With that, Miss Havisham looked distractedly at me for a while, and then burst out again, What had she done!
"If you knew all my story," she pleaded, "you would have some compassion for me and a better understanding of me."
"Miss Havisham," I answered, as delicately as I could, "I believe I may say that I do know your story, and have known it ever since I first left this neighbourhood. It has inspired me with great commiseration, and I hope I understand it and its influences. Does what has passed between, us give me any excuse for asking you a question relative to Estella? Not as she is, but as she was when she first came here?"
She was seated on the ground, with her arms on the ragged chair, and her head leaning on them. She looked full at me when I said this, and replied, "Go on."

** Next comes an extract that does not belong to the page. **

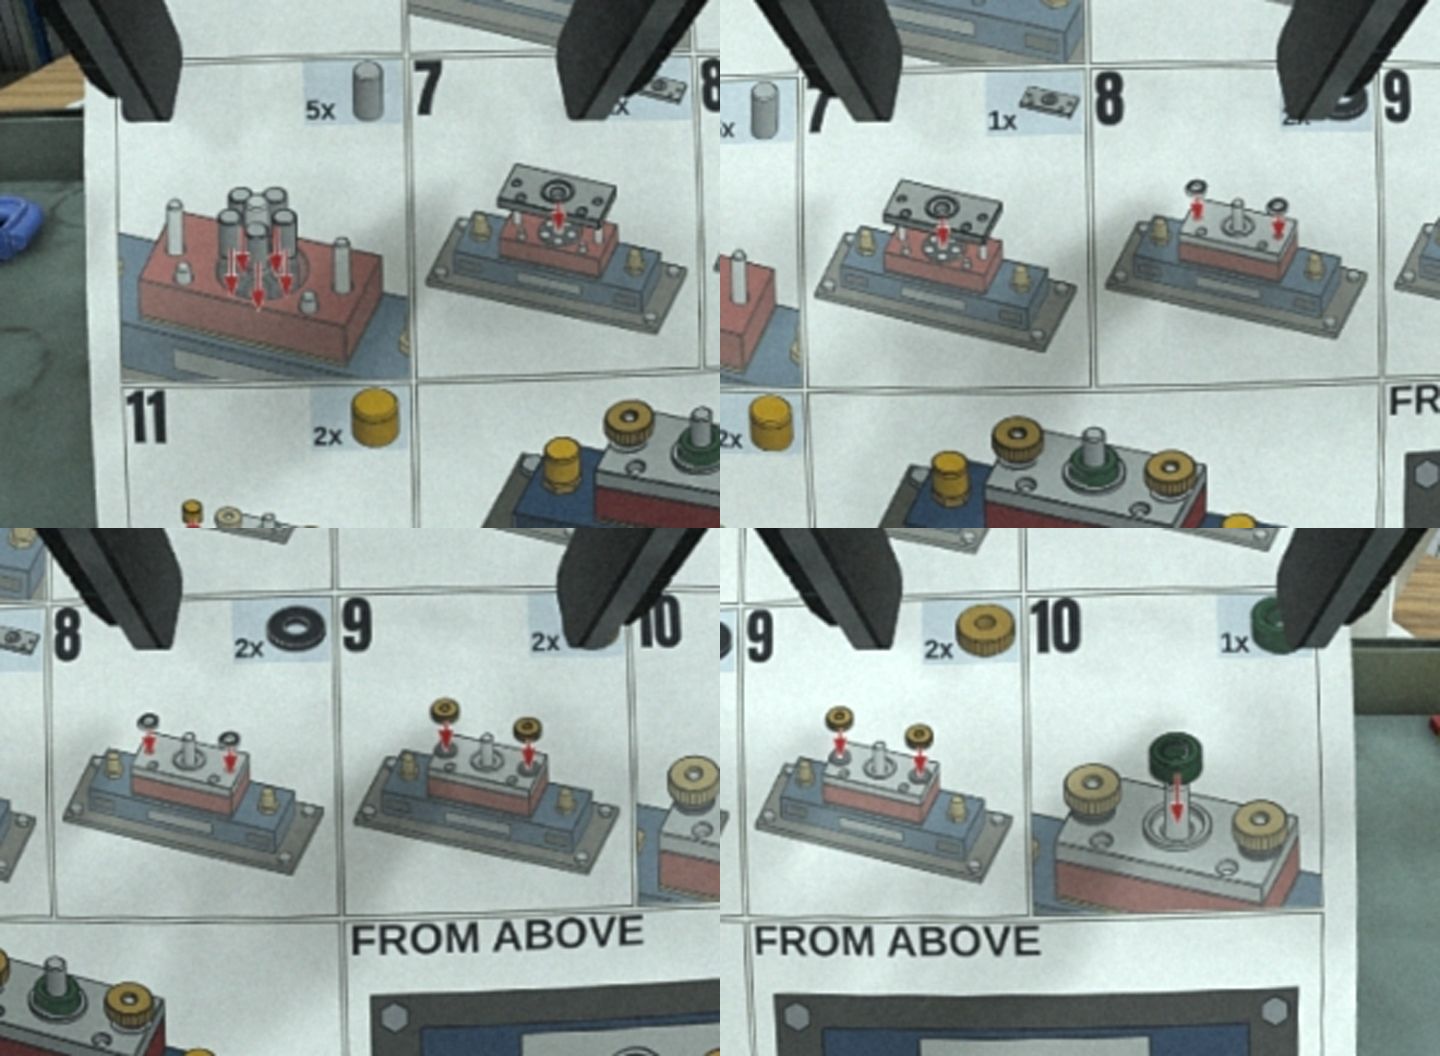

"Whose child was Estella?"
She shook her head.
"You don't know?"
She shook her head again.
"But Mr. Jaggers brought her here, or sent her here?"
"Brought her here."
"Will you tell me how that came about?"
She answered in a low whisper and with caution: "I had been shut up in these rooms a long time (I don't know how long; you know what time the clocks keep here), when I told him that I wanted a little girl to rear and love, and save from my fate. I had first seen him when I sent for him to lay this place waste for me; having read of him in the newspapers before I and the world parted. He told me that he would look about him for such an orphan child. One night he brought her here asleep, and I called her Estella."
"Might I ask her age then?"
"Two or three. She herself knows nothing, but that she was left an orphan and I adopted her."
So convinced I was of that woman's being her mother, that I wanted no evidence to establish the fact in my mind.